Здесь Чичиков почел долгом ввернуть и от себя словцо.

«Все требуют к себе любви, сударыня», сказал Чичиков. «Что ж делать. И скотинка любит, чтобы ее погладили. Сквозь хлев просунет для этого морду: на, погладь».

Генерал рассмеялся. «Именно просунет морду: погладь, погладь его. Ха, ха, ха! У него не только что рыло, весь, весь до жил в саже, а ведь тоже требует, как говорится, поощренья… Ха, ха, ха, ха!» И туловище генерала стало колебаться от смеха. Плечи, носившие некогда густые эполеты, тряслись, точно как бы носили и поныне густые эполеты.

Чичиков разрешился тоже междометием смеха, но, из уважения к генералу, пустил его на букву э: хе, хе, хе, хе, хе! И туловище его так же стало колебаться от смеха, хотя плечи и не тряслись, потому что не носили густых эполет.

«Обокрадет, обворует казну, да еще и, каналья, наград просит. Нельзя, говорит, без поощрения, трудился… Ха, ха, ха, ха!»

Болезненное чувство выразилось на благородном, милом лице девушки. «Ах, папа, я не понимаю, как ты можешь смеяться. На меня эти бесчестные поступки наводят уныние и ничего более. Когда я вижу, что в глазах совершается обман в виду всех и не наказываются эти люди всеобщим презреньем, я не знаю, что со мной делается, я на ту пору становлюсь зла, даже дурна: я думаю, думаю…» И чуть сама не заплакала.
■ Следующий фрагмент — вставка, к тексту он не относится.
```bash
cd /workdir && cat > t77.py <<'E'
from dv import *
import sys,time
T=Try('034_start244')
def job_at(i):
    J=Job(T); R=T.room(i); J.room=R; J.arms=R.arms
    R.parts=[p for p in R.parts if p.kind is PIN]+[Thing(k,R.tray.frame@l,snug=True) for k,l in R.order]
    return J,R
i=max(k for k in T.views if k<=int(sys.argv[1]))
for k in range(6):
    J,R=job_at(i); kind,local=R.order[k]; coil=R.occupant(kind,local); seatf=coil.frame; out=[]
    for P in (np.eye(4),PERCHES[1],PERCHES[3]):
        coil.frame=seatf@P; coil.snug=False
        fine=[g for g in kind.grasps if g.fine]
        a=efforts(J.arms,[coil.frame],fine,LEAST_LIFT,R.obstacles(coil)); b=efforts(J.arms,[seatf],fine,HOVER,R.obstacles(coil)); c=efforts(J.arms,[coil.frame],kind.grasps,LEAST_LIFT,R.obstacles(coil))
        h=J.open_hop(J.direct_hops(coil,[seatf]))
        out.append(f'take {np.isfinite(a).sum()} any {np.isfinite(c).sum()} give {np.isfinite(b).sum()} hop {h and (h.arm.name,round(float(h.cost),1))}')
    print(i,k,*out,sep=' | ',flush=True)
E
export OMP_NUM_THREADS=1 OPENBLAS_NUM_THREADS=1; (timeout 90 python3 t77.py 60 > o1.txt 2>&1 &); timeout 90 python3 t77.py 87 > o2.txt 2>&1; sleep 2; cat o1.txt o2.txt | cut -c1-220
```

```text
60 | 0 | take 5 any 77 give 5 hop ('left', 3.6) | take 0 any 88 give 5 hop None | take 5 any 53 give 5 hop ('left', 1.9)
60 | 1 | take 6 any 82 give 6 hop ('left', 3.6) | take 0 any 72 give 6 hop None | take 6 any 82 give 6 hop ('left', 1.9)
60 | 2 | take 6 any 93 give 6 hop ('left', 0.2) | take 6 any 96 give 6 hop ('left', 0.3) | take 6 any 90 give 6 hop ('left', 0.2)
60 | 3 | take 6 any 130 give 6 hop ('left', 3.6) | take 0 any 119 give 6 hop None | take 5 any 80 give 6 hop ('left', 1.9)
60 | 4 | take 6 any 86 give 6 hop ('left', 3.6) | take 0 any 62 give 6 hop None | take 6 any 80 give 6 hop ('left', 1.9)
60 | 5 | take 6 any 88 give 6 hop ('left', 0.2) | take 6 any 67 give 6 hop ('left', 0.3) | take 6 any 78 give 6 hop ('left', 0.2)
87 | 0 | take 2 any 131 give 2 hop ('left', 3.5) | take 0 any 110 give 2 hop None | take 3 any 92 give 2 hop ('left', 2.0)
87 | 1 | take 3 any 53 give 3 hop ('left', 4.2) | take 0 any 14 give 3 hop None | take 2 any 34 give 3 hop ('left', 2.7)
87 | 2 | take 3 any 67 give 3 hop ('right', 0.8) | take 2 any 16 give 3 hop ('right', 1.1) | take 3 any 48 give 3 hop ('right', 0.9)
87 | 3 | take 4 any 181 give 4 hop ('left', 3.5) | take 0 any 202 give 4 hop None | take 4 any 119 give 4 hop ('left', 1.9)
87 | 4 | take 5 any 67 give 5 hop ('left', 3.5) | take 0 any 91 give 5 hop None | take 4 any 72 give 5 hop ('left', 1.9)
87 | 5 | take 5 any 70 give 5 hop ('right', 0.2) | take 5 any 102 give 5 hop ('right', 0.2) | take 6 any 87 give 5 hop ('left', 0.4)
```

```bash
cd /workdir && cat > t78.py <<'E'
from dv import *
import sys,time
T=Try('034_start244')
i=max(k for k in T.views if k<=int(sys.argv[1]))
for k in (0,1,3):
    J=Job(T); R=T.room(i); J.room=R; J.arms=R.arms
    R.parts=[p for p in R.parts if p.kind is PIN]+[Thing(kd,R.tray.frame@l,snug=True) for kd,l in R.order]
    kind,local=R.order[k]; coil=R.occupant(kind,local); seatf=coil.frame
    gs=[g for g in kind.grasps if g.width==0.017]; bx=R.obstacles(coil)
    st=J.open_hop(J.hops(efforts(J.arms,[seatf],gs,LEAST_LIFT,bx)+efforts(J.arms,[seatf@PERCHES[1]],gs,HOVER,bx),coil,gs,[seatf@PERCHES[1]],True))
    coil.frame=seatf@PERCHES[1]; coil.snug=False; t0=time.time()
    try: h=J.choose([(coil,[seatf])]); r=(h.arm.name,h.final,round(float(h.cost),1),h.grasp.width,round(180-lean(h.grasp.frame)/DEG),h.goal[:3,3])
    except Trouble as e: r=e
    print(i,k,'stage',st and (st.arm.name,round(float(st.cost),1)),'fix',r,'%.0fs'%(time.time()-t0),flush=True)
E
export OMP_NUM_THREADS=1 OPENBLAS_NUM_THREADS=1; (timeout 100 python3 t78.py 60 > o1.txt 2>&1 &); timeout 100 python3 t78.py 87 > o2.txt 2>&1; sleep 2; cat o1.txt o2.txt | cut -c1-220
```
«Только, пожалуйста, не гневайся на нас», сказал генерал. «Мы тут ни в чем не виноваты. Не правда ли?» сказал он, обратясь к Чичикову. «Поцелуй меня и уходи к себе. Я сейчас стану одеваться к обеду. Ведь ты», сказал он, посмотрев Чичикову в глаза: «надеюсь, обедаешь у меня?»

«Если только, ваше превосходительство…»

«Без чинов, что тут? Я ведь еще, слава богу, могу накормить. Щи есть».

Бросив ловко обе руки на отлет, Чичиков признательно и почтительно наклонил голову книзу, так что на время скрылись из его взоров все предметы в комнате, и остались видны ему только одни носки своих собственных полусапожек. Когда же, пробыв несколько времени в таком почтительном расположении, приподнял он голову снова кверху, он уже не увидел Улиньки. Она исчезнула. Наместо ее предстал, в густых усах и бакенбардах, великан-камердинер, с серебряной лоханкой и рукомойником в руках.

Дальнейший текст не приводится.